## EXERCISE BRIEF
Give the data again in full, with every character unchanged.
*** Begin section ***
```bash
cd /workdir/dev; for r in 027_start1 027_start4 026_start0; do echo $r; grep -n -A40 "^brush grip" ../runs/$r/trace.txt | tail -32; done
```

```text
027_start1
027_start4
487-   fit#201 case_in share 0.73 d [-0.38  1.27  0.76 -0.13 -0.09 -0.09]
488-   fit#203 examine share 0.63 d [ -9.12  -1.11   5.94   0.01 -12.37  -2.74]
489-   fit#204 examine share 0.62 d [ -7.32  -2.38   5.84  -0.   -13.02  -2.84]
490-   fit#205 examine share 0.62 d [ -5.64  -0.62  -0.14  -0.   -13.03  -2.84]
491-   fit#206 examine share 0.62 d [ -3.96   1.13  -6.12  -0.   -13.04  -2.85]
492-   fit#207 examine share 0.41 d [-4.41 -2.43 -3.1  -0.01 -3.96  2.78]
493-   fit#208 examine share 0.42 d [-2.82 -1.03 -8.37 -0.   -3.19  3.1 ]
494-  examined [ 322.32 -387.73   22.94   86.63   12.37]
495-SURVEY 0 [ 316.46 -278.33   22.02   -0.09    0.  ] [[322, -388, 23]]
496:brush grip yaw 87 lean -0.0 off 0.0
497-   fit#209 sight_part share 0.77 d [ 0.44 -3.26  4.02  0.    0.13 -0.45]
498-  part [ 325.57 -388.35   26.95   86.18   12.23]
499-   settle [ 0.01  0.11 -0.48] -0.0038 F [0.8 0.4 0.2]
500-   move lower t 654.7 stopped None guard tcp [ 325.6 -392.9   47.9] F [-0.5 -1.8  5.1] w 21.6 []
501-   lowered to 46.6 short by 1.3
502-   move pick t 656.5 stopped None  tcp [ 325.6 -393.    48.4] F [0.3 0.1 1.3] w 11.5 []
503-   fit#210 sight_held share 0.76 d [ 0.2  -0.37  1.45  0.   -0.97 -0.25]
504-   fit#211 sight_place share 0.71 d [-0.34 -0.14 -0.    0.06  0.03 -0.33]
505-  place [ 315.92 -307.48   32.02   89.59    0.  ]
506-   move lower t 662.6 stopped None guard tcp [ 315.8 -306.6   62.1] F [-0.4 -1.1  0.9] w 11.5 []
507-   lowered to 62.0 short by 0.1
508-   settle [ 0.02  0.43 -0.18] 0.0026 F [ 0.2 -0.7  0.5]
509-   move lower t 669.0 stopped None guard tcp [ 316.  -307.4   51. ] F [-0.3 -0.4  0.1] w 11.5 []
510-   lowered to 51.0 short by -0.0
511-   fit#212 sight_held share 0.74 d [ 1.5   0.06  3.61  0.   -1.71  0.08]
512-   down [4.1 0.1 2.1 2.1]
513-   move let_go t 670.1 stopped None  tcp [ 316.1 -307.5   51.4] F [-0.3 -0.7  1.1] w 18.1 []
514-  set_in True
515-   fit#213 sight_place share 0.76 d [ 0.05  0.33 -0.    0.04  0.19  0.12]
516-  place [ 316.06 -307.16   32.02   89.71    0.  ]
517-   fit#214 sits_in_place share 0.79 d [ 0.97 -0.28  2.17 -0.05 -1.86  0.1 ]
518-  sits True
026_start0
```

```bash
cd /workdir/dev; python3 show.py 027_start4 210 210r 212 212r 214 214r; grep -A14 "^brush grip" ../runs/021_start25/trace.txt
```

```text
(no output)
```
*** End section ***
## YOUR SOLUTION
```bash
cd /workdir/dev; for r in 027_start1 027_start4 026_start0; do echo $r; grep -n -A40 "^brush grip" ../runs/$r/trace.txt | tail -32; done
```

```text
027_start1
027_start4
487-   fit#201 case_in share 0.73 d [-0.38  1.27  0.76 -0.13 -0.09 -0.09]
488-   fit#203 examine share 0.63 d [ -9.12  -1.11   5.94   0.01 -12.37  -2.74]
489-   fit#204 examine share 0.62 d [ -7.32  -2.38   5.84  -0.   -13.02  -2.84]
490-   fit#205 examine share 0.62 d [ -5.64  -0.62  -0.14  -0.   -13.03  -2.84]
491-   fit#206 examine share 0.62 d [ -3.96   1.13  -6.12  -0.   -13.04  -2.85]
492-   fit#207 examine share 0.41 d [-4.41 -2.43 -3.1  -0.01 -3.96  2.78]
493-   fit#208 examine share 0.42 d [-2.82 -1.03 -8.37 -0.   -3.19  3.1 ]
494-  examined [ 322.32 -387.73   22.94   86.63   12.37]
495-SURVEY 0 [ 316.46 -278.33   22.02   -0.09    0.  ] [[322, -388, 23]]
496:brush grip yaw 87 lean -0.0 off 0.0
497-   fit#209 sight_part share 0.77 d [ 0.44 -3.26  4.02  0.    0.13 -0.45]
498-  part [ 325.57 -388.35   26.95   86.18   12.23]
499-   settle [ 0.01  0.11 -0.48] -0.0038 F [0.8 0.4 0.2]
500-   move lower t 654.7 stopped None guard tcp [ 325.6 -392.9   47.9] F [-0.5 -1.8  5.1] w 21.6 []
501-   lowered to 46.6 short by 1.3
502-   move pick t 656.5 stopped None  tcp [ 325.6 -393.    48.4] F [0.3 0.1 1.3] w 11.5 []
503-   fit#210 sight_held share 0.76 d [ 0.2  -0.37  1.45  0.   -0.97 -0.25]
504-   fit#211 sight_place share 0.71 d [-0.34 -0.14 -0.    0.06  0.03 -0.33]
505-  place [ 315.92 -307.48   32.02   89.59    0.  ]
506-   move lower t 662.6 stopped None guard tcp [ 315.8 -306.6   62.1] F [-0.4 -1.1  0.9] w 11.5 []
507-   lowered to 62.0 short by 0.1
508-   settle [ 0.02  0.43 -0.18] 0.0026 F [ 0.2 -0.7  0.5]
509-   move lower t 669.0 stopped None guard tcp [ 316.  -307.4   51. ] F [-0.3 -0.4  0.1] w 11.5 []
510-   lowered to 51.0 short by -0.0
511-   fit#212 sight_held share 0.74 d [ 1.5   0.06  3.61  0.   -1.71  0.08]
512-   down [4.1 0.1 2.1 2.1]
513-   move let_go t 670.1 stopped None  tcp [ 316.1 -307.5   51.4] F [-0.3 -0.7  1.1] w 18.1 []
514-  set_in True
515-   fit#213 sight_place share 0.76 d [ 0.05  0.33 -0.    0.04  0.19  0.12]
516-  place [ 316.06 -307.16   32.02   89.71    0.  ]
517-   fit#214 sits_in_place share 0.79 d [ 0.97 -0.28  2.17 -0.05 -1.86  0.1 ]
518-  sits True
026_start0
```

```bash
cd /workdir/dev; python3 show.py 027_start4 210 210r 212 212r 214 214r; grep -A14 "^brush grip" ../runs/021_start25/trace.txt
```

```text
(no output)
```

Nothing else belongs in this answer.